May 02, 2012

Cordas


Sente seu toque e sua estrutura vibra.
Murmura um canto suave e triste.
A carne de seu pescoço, o suor doce.
Ela é quente, mais que qualquer verão.
A música cresce, mais instrumentos se juntam.
Vozes.
Homens.
Um coro.
A música continua. Mas eu, não.
Ela me deixa solto, ao lado de seu corpo.
Após toda apresentação, e essa não é exceção, ela me beija.
A caixa escura me espera.
Uma tumba para onde retorno, longe de seu calor.

Ele me tira da caixa, me pouca na mesa.
Desliza suas mãos pelas cordas.
Eu escuto vozes. Há mais alguém.

- É um instrumento belo, Marisa. Quer mesmo se desfazer dele? - Sim, Raul.

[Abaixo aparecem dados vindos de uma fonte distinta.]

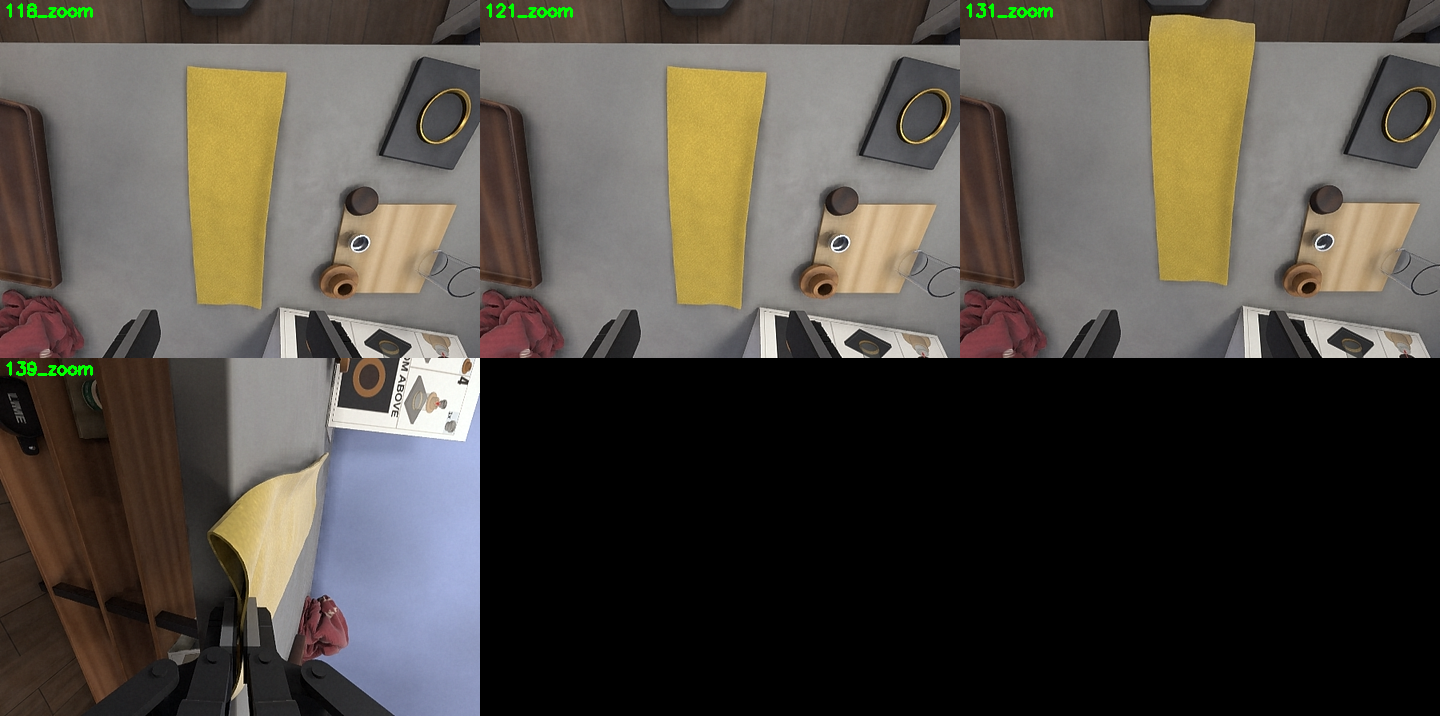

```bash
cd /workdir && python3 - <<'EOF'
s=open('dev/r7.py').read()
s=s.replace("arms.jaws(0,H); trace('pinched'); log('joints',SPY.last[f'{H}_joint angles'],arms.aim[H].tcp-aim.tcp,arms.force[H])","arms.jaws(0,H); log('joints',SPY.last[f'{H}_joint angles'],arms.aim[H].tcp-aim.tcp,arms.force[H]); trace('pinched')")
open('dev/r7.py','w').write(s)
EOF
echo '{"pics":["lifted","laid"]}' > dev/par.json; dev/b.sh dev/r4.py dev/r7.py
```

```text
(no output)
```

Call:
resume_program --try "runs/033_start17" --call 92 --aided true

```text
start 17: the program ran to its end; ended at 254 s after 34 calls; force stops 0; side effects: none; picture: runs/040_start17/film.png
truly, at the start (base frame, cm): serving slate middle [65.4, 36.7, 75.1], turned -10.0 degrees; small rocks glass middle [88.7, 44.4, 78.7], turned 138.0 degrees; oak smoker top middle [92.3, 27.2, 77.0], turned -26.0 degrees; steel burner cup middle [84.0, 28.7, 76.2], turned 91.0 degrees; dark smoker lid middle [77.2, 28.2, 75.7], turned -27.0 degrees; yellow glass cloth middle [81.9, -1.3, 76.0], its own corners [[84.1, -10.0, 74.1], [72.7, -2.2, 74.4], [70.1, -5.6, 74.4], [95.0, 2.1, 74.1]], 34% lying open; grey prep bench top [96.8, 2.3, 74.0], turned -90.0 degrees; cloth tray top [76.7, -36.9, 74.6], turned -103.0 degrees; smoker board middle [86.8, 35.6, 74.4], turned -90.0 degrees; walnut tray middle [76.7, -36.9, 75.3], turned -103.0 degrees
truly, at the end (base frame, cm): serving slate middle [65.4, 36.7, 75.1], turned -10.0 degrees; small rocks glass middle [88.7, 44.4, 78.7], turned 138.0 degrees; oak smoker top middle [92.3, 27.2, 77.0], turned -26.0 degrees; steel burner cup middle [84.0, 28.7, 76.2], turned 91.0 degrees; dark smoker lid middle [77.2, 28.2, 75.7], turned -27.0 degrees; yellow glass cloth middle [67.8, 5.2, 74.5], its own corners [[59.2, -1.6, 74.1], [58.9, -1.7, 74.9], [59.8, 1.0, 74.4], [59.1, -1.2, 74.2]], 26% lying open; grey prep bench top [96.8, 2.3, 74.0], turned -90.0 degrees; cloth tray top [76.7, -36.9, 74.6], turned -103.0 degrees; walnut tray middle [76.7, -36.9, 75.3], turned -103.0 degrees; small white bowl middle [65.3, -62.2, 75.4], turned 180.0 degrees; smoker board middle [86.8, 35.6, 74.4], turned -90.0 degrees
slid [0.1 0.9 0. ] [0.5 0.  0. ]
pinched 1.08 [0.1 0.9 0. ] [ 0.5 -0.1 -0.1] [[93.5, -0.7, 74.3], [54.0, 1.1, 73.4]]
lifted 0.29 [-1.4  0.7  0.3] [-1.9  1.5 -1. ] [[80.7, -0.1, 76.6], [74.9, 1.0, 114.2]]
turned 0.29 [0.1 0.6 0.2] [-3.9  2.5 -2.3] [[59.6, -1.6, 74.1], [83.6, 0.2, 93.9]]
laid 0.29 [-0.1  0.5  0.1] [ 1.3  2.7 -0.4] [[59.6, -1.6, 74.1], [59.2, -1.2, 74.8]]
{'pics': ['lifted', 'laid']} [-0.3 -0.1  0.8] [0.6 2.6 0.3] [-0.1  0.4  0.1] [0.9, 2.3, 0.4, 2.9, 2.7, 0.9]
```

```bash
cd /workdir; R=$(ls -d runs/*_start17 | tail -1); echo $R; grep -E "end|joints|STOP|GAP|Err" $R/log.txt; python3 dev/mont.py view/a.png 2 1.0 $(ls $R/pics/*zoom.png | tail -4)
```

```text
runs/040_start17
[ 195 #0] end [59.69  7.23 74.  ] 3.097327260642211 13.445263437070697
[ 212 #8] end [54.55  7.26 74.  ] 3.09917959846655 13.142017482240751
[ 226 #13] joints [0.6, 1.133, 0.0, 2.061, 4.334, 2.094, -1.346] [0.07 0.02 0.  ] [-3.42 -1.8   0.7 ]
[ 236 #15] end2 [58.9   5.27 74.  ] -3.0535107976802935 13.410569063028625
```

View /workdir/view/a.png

Vou hoje mesmo pegar um que encomendei. - Hummm... - Não apenas bonito, mas seu som é ótimo. - Eu já te ouvi tocando. - Bem, vai levar? - Vou.
O toque é áspero. Delicado, para um homem, mas áspero.
O que há? Ela nunca deixa que me toquem.
Sou colocado na caixa.
E não sinto mais seu perfume.

Os dias se passam e raramente saio da caixa.
Não sinto o sol. Apenas uma luz pífia.
Ela me esqueceu. Me trocou por outro.
Assim é o mundo, acho. Tudo que envelhece, perde seu valor.
O amor não resiste ao tempo. A lealdade nunca é paga a contento.
Enfim, é aguardo o fim.

Ela me toca depois de um longo esquecimento.
Não desperto de todo.
Minhas cordas, gastas, precisam ser trocadas.
Ela logo o faz.
Viva, tão viva.
Mãos, quase de criança.
Há então, esperança.
Um objeto velho, jogado, nunca lembrado.
Passar a ser vital, me torno, novamente, sentimental.
Derramo música.
Meu canto é jovem, alegre e rápido.
Velhas cordas que suportam um mundo.
Que sente seu toque, e feliz, vibra.